Humor einsetzen: Politische Satire kann Menschen motivieren, sich zu engagieren. Sogar sexismuskritische Witze können feministisches Bewusstsein stärken.

Ermer bleibt realistisch. Nicht jedes Gespräch lohnt sich. Mit Menschen, die grundlegende demokratische Werte ablehnen, muss man nicht diskutieren. Aber für alle anderen gilt: Streiten kann funktionieren – wenn man weiß, wie.

Warum dieses Buch wichtig ist

“Alle gegen alle” ist kein Buch für Leute, die einfache Antworten suchen. Es ist ein Buch für alle, die verstehen wollen, warum Debatten so schwierig geworden sind – und was man dagegen tun kann.

Für Menschen, die unter politischen Diskussionen leiden, bietet es Erklärungen. Die eigene Erschöpfung ist keine persönliche Schwäche, sondern eine nachvollziehbare Reaktion auf reale Mechanismen.

Für Aktivisten und Engagierte liefert es Werkzeuge. Wie motiviere ich Menschen? Wie formuliere ich überzeugend?

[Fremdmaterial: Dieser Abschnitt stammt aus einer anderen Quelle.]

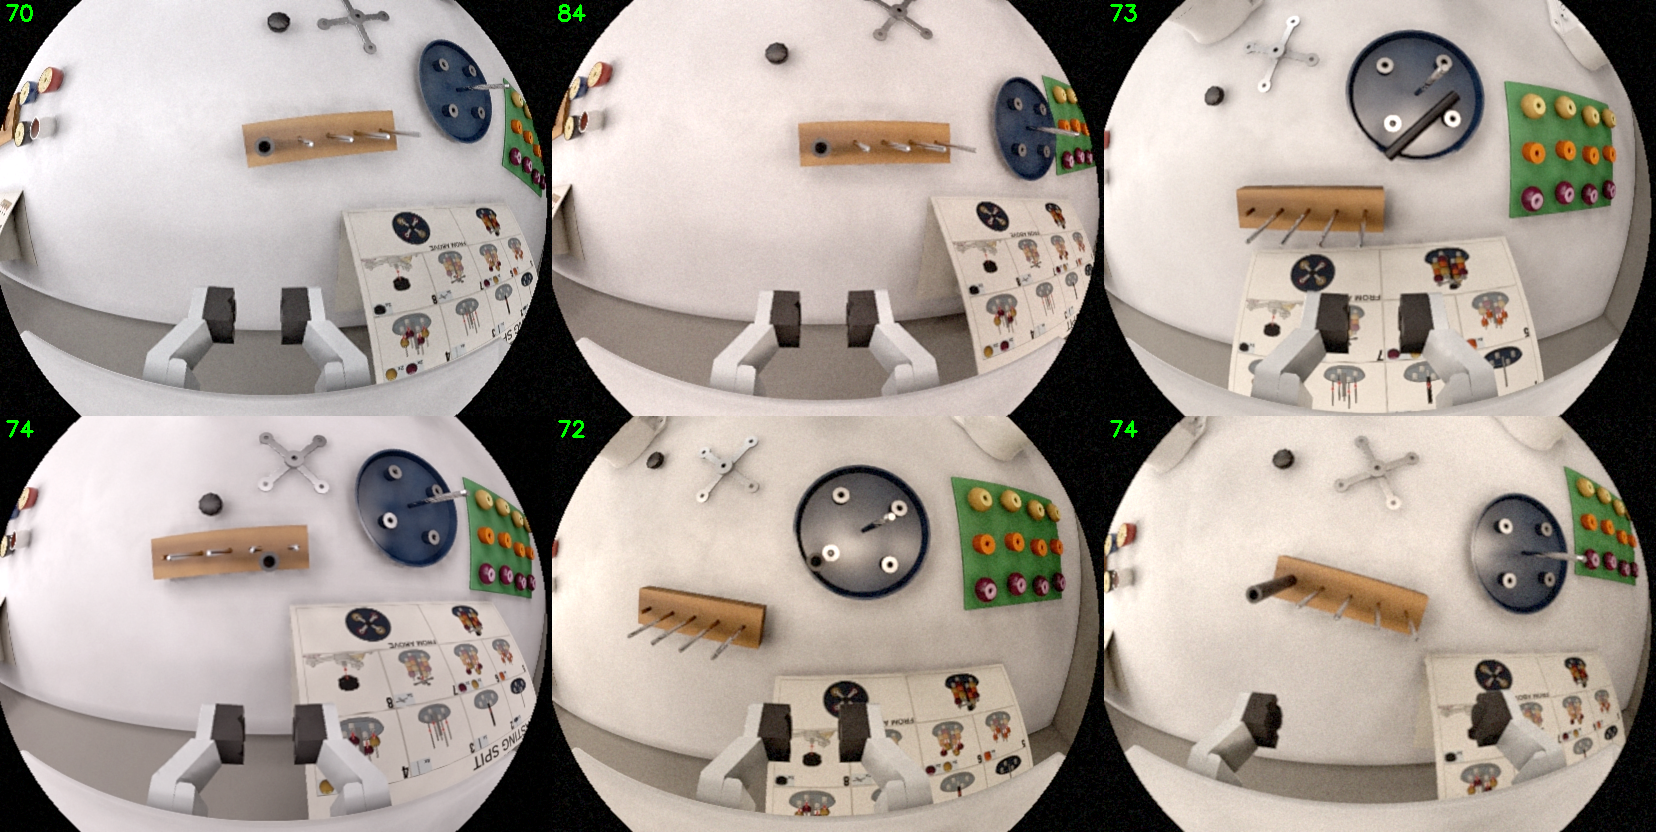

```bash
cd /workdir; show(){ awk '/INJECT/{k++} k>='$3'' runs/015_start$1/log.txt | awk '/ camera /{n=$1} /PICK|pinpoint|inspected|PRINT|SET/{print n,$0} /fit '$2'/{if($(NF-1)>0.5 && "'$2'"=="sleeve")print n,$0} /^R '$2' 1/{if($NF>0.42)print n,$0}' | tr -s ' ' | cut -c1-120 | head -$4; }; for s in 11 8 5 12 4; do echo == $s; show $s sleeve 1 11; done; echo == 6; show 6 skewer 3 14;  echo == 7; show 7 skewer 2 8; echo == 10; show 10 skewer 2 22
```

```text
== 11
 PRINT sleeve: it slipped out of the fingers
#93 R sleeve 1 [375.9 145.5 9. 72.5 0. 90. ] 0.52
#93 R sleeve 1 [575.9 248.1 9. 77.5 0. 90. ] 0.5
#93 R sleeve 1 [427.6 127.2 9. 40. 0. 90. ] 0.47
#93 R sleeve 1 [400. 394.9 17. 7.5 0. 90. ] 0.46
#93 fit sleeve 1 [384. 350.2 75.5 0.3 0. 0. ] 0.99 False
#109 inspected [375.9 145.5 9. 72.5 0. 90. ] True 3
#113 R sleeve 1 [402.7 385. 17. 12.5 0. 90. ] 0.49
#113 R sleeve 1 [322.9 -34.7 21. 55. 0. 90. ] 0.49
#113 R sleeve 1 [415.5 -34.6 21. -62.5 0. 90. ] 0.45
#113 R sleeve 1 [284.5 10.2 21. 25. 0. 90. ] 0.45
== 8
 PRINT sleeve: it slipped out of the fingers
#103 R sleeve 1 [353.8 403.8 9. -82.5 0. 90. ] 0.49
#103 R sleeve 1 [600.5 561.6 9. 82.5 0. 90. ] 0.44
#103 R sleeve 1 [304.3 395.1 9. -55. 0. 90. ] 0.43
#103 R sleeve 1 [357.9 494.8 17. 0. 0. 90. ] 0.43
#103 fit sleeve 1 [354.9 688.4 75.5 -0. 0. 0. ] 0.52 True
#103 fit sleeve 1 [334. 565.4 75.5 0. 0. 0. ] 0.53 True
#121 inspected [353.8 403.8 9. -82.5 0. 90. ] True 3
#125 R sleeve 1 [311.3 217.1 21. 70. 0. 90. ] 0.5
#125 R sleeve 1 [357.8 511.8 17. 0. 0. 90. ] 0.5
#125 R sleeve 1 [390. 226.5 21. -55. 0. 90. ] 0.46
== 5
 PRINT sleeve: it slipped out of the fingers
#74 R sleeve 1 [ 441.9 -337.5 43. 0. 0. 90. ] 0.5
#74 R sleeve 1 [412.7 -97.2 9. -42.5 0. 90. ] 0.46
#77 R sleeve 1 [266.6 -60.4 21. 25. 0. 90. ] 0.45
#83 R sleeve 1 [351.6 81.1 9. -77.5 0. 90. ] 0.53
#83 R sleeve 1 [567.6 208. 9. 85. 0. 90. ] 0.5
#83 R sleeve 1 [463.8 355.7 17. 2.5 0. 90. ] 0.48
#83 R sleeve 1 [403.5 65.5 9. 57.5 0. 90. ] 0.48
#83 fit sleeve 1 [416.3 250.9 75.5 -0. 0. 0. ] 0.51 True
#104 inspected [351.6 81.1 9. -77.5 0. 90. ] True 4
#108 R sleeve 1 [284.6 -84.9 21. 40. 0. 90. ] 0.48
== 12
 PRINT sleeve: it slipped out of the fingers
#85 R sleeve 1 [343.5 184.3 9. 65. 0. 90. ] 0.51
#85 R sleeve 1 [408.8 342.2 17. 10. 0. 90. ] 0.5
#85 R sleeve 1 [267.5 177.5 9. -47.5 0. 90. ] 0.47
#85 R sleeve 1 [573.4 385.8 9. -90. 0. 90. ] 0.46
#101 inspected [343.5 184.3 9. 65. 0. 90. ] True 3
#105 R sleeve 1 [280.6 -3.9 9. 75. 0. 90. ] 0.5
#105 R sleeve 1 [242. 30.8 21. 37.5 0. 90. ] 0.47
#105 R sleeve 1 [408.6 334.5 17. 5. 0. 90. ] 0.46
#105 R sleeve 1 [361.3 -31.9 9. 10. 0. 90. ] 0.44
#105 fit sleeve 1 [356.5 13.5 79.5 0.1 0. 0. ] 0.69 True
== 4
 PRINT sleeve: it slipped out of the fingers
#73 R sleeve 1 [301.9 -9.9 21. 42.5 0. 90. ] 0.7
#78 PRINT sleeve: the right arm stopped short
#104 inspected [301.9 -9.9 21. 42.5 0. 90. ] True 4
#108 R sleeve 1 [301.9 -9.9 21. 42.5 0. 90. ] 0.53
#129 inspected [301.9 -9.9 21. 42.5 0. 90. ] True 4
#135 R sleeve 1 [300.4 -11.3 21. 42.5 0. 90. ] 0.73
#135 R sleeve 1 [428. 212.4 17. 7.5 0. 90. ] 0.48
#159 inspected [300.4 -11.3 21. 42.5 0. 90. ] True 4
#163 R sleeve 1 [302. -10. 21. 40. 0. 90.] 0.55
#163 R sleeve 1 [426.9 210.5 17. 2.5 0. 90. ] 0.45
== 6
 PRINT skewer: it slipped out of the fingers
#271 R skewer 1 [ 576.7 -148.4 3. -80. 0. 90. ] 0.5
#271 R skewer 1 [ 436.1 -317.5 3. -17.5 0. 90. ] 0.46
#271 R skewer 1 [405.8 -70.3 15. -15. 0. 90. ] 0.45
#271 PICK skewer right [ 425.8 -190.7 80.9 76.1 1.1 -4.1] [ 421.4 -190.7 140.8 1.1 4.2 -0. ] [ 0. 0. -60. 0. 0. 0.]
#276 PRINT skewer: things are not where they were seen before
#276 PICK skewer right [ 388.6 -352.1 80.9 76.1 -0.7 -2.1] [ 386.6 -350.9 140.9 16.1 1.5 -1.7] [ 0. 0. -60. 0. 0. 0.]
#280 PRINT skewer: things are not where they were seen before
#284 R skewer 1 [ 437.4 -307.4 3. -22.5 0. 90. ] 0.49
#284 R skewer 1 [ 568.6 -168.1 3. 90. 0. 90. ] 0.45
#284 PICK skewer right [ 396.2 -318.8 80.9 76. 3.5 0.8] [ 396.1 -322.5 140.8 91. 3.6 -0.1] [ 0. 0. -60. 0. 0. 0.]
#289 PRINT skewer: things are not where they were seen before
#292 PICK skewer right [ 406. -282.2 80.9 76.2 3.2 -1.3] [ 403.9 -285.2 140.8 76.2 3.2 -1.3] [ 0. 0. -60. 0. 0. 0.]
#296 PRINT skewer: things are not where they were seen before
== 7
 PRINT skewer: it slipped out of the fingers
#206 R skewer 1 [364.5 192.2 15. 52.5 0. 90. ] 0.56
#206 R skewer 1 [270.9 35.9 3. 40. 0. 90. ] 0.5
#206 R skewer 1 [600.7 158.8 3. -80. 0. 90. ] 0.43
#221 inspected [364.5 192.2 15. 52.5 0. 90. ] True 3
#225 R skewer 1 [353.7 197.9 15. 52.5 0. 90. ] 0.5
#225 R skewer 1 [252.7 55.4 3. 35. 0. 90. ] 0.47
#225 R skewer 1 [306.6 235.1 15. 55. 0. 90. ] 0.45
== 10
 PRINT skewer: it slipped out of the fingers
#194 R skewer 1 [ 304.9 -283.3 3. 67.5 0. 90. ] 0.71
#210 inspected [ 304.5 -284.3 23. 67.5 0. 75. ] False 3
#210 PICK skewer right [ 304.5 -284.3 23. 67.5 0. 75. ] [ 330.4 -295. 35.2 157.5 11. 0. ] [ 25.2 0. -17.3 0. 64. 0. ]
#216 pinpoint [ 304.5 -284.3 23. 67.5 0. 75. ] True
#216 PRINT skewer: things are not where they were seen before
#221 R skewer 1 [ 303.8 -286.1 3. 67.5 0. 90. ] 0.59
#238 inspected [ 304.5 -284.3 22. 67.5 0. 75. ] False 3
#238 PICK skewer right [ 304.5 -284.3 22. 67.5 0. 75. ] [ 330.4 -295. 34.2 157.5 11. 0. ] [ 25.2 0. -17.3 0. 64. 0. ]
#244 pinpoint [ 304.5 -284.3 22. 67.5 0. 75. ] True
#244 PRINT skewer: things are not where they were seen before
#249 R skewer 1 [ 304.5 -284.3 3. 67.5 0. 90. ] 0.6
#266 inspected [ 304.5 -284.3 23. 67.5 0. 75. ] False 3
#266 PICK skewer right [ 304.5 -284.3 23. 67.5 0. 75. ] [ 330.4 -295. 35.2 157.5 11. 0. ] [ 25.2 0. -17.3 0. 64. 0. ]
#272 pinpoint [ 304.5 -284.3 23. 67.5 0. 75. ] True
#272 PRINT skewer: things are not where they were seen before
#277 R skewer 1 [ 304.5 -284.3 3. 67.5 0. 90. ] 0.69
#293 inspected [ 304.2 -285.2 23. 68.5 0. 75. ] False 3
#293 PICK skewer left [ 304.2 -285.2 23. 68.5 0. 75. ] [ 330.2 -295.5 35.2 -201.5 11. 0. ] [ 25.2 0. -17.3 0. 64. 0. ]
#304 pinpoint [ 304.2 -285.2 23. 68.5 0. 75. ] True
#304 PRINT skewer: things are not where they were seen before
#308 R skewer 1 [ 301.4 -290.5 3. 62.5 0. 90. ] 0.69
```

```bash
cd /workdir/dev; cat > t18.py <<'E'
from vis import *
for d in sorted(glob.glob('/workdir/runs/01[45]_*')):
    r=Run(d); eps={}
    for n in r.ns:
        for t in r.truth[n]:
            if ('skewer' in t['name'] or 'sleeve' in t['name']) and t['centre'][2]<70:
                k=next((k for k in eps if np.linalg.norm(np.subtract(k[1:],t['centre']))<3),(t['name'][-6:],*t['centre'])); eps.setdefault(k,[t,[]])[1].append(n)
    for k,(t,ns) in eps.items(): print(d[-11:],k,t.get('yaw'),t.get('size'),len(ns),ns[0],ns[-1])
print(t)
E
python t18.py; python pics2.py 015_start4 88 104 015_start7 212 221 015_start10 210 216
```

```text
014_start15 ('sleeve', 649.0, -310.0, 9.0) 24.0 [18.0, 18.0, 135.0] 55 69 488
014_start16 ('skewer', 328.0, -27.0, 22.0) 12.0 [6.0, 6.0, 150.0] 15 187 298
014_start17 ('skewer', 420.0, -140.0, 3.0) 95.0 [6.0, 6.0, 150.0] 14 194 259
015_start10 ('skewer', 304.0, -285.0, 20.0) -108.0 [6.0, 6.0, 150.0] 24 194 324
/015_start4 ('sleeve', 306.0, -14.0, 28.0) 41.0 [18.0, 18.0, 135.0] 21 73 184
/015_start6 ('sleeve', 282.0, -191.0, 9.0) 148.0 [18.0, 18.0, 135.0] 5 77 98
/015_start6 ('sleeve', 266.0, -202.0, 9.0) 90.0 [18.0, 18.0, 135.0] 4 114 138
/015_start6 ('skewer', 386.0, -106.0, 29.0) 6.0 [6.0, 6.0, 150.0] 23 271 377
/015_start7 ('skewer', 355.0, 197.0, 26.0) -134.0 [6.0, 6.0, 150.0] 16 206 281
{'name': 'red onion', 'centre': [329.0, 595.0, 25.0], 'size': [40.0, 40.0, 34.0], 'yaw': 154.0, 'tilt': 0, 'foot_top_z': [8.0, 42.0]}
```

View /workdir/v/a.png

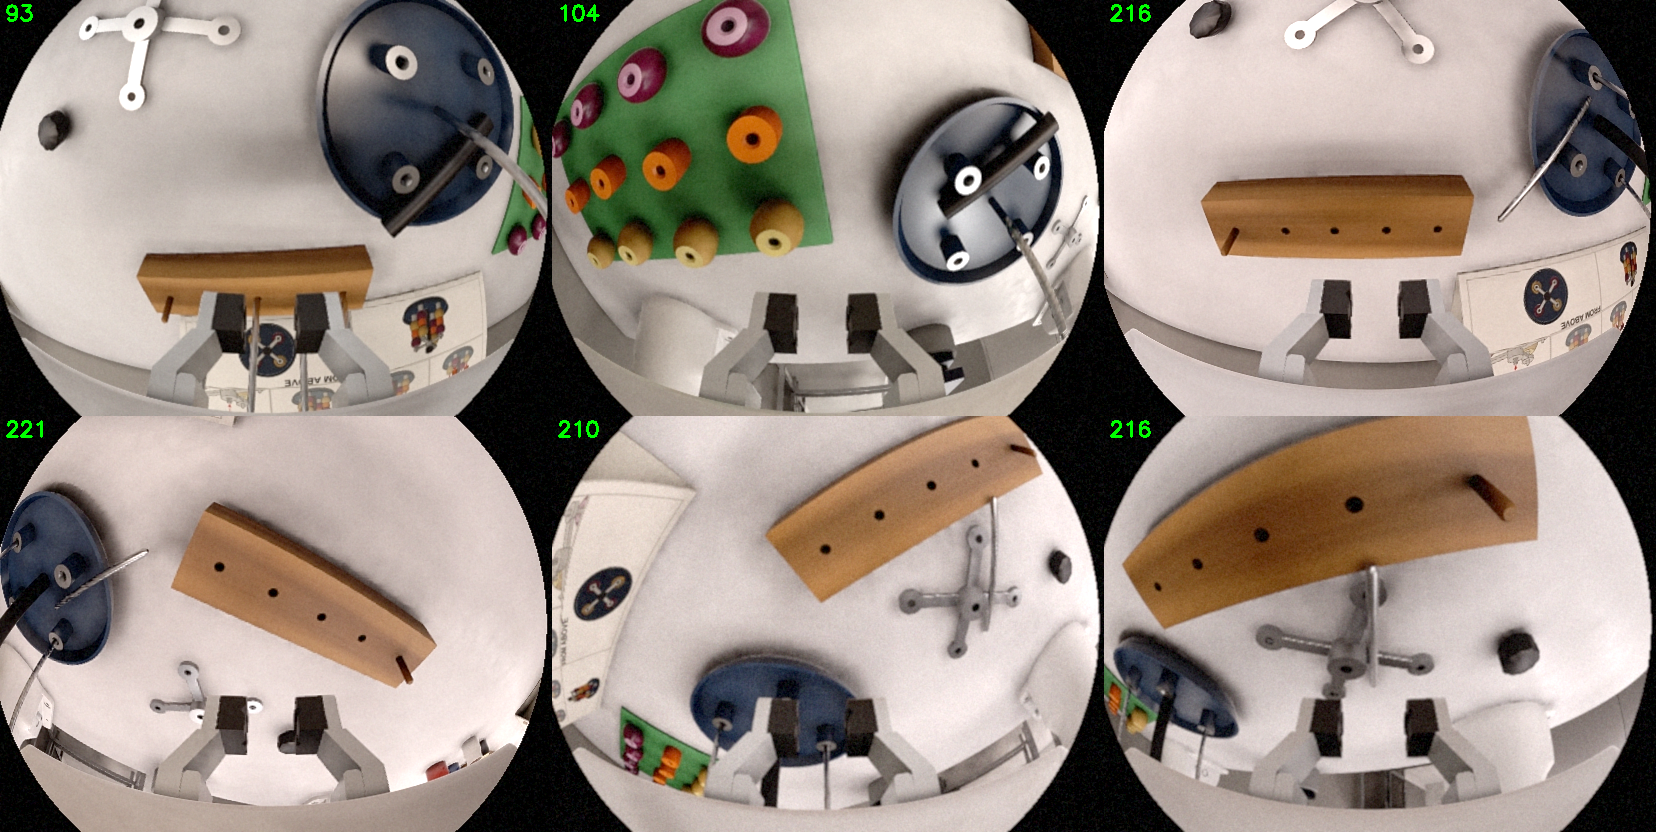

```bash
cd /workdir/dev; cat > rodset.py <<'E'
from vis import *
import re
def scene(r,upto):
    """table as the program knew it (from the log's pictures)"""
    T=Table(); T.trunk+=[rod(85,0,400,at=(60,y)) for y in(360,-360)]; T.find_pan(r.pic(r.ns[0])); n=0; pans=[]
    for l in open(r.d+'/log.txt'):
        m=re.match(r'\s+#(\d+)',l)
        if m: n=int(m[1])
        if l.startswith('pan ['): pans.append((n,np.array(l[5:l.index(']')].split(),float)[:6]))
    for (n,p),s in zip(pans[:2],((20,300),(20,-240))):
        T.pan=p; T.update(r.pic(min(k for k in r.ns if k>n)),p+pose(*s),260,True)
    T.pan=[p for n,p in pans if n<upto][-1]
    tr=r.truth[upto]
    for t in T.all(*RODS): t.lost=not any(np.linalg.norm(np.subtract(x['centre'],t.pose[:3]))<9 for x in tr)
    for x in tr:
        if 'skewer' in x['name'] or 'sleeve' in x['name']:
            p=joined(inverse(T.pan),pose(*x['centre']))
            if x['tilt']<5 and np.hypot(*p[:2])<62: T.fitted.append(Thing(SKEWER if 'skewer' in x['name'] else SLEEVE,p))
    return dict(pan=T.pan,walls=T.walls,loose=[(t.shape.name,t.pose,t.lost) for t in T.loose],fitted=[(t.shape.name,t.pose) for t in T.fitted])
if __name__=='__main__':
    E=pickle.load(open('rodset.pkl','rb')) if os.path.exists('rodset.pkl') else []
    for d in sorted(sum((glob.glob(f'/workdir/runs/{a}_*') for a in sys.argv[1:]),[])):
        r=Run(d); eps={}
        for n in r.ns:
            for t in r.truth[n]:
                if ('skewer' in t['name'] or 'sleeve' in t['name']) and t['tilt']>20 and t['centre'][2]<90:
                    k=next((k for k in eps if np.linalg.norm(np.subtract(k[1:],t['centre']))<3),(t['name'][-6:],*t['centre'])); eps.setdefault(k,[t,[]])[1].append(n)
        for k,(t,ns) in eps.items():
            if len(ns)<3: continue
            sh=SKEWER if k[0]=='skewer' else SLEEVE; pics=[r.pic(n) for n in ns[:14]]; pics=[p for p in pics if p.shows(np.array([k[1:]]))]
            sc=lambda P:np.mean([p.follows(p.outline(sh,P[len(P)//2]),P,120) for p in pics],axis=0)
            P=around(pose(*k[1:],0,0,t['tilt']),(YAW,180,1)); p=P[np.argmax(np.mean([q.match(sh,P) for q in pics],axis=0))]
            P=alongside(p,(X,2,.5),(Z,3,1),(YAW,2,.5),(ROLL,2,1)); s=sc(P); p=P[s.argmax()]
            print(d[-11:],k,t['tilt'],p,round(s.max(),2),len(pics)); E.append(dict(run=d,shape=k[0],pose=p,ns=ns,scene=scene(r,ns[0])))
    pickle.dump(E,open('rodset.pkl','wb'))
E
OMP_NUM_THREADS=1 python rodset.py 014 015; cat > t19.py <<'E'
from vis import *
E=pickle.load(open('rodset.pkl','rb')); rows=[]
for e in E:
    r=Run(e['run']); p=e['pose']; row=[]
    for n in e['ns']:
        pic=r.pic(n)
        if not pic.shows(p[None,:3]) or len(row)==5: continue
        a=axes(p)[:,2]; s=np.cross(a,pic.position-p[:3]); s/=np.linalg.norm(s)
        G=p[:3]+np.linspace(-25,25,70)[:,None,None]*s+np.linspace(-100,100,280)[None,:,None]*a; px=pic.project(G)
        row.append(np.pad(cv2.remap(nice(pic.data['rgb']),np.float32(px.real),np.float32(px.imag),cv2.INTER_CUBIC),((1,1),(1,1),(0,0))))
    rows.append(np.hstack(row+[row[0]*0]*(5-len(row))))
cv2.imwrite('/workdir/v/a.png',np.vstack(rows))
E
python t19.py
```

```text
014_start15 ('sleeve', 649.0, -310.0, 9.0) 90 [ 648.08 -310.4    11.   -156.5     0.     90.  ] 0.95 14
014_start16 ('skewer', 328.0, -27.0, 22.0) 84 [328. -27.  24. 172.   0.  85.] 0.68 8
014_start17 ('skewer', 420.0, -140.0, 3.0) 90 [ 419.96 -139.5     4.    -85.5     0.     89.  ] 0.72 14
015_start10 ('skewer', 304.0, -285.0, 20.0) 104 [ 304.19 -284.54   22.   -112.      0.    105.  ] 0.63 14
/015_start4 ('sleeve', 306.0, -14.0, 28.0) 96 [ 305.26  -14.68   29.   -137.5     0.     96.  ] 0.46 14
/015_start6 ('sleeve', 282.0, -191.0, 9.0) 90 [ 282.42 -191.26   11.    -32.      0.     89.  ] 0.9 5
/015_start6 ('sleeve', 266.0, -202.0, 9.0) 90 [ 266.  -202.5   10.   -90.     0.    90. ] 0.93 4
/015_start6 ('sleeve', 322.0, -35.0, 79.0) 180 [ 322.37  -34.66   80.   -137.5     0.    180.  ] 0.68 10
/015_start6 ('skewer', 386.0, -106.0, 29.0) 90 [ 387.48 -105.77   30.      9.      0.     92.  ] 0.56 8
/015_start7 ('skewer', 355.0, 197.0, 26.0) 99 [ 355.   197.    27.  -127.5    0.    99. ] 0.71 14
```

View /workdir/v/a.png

Wann lohnt sich radikaler Protest?

Für alle, die besser streiten wollen, ist es ein Leitfaden. Nicht im Sinne von “So gewinnst du jede Diskussion”, sondern: “So führst du Gespräche, die etwas bewirken.”

Das Besondere an Ermers Ansatz ist die Verbindung von Wissenschaft und Zugänglichkeit. Sie zitiert Hunderte Studien, ohne jemals trocken zu werden. Sie erklärt komplexe Zusammenhänge, ohne zu vereinfachen. Und sie bleibt persönlich, ohne narzisstisch zu werden.

Die Grenzen des Buchs

“Alle gegen alle” hat Schwächen. Manchmal verliert sich Ermer in Anekdoten, die zwar unterhaltsam sind, aber wenig zur Argumentation beitragen. Die Struktur ist nicht immer stringent – zwischen wissenschaftlichen Erklärungen und persönlichen Geschichten fehlt manchmal der rote Faden.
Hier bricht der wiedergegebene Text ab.